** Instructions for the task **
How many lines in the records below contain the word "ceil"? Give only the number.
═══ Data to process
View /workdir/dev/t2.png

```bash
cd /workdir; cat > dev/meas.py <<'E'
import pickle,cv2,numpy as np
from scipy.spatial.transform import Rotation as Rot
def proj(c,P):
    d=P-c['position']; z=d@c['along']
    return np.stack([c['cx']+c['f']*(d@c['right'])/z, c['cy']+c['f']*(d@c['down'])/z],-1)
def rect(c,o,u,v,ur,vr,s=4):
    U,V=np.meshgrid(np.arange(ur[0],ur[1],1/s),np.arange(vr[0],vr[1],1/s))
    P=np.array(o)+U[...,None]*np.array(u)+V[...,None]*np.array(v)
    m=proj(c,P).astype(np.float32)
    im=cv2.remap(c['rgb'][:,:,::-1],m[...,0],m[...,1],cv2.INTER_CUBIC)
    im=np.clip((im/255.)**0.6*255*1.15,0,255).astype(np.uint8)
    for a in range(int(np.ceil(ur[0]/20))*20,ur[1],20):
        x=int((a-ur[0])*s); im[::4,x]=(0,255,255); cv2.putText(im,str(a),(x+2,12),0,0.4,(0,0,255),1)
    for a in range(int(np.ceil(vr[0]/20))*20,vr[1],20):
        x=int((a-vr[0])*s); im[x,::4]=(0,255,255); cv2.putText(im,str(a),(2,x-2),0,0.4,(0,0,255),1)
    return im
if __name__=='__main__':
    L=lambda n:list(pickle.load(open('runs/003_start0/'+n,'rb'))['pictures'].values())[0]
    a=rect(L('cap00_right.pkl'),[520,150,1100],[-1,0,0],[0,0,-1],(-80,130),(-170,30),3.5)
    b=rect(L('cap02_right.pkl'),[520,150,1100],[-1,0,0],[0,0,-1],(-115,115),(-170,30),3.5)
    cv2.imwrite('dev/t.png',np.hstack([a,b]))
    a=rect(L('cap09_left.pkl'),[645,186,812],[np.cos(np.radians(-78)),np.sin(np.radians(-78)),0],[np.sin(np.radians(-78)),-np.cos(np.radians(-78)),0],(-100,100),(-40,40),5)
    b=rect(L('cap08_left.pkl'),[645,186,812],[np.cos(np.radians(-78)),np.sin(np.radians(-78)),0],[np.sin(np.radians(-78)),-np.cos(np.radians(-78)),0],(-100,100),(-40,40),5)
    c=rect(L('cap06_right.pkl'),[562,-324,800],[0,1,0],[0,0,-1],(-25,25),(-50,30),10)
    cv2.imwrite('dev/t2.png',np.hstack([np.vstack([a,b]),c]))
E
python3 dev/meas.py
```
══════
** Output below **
2